In Tulsa there's increasing talk of changing the name of the Brady Arts District, which is named after Tate Brady, one of Tulsa's founding citizens. This is spurred largely by the reporting done over the last several yearsby Leroy Chapman of This Land Press, who's been writing about Brady's role in preventing the rebuilding of the African American section of Tulsa (Greenwood) and his close connections to the Klan. (This Land Press has had other coverage of Brady here. Also, just to put things into a little perspective, the Klan was rampant in post-riot Oklahoma.)

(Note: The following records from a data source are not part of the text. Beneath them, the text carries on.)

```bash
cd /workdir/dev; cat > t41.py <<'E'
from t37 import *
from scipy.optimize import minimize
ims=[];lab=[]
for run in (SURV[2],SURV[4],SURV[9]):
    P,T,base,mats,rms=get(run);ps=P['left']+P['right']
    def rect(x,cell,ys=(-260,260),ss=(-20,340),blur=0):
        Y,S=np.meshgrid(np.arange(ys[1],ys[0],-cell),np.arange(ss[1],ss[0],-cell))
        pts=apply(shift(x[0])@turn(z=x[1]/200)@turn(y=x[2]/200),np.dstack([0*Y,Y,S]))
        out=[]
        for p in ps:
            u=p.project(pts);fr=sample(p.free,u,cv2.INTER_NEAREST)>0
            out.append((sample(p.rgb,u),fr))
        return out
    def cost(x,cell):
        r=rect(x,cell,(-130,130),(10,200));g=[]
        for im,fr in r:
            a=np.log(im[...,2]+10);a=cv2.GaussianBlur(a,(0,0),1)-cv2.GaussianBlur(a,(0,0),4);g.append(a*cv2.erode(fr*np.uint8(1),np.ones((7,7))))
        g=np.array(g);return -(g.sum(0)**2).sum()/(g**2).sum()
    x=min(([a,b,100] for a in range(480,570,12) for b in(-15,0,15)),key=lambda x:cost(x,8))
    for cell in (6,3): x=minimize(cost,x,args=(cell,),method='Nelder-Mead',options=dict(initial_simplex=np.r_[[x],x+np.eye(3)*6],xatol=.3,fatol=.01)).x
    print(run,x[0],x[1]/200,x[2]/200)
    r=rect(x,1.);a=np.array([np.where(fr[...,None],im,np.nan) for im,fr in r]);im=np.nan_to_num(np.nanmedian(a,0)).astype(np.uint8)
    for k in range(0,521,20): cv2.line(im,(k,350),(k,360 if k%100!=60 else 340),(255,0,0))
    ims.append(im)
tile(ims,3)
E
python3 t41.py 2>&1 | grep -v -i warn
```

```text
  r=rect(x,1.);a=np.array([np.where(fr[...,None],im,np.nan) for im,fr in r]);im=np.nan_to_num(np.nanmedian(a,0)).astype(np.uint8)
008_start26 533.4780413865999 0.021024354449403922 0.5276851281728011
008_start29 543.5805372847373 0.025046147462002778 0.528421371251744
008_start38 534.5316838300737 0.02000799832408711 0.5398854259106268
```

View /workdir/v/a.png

I'm generally skeptical of name changes -- in large part because I think that facilitates forgetting. But the current residents have, I suppose, as much say in this matter as the people who did the initial naming -- and we need to look carefully at what was known when the initial naming took place and who had a say in the naming. And I think it makes sense to take some measure of how we think about the person honored with a name now. On that score, Tate Brady has fared less well than some. I began a short commentary, "Tate Brady, The Magic City, and the Dreamland," on Chapman's extensive work a couple years back in this way:
Tate Brady, as Lee Roy Chapman points out, did a lot of good for Tulsa, but the positives came with lots of negatives. It is the tragedy of this story that building the city of Tulsa involved violence. In Brady’s case, it was violence against workers and African Americans. Therein lies a story we hear much about in American history at this time.
And now Jaime Adame has a very nice story, "The Meaning of Change," in Urban Tulsa Weekely. I think we're going to be hearing a lot more about this story in the months to come. Just another of the many examples of the law and morality of building renaming that we periodically face. Soon I want to talk a little bit about my strangely unsettled attitude towards a Confederate monument I saw up in Lunenburg County a few weeks back, as well as the Sussex County Confederate monument.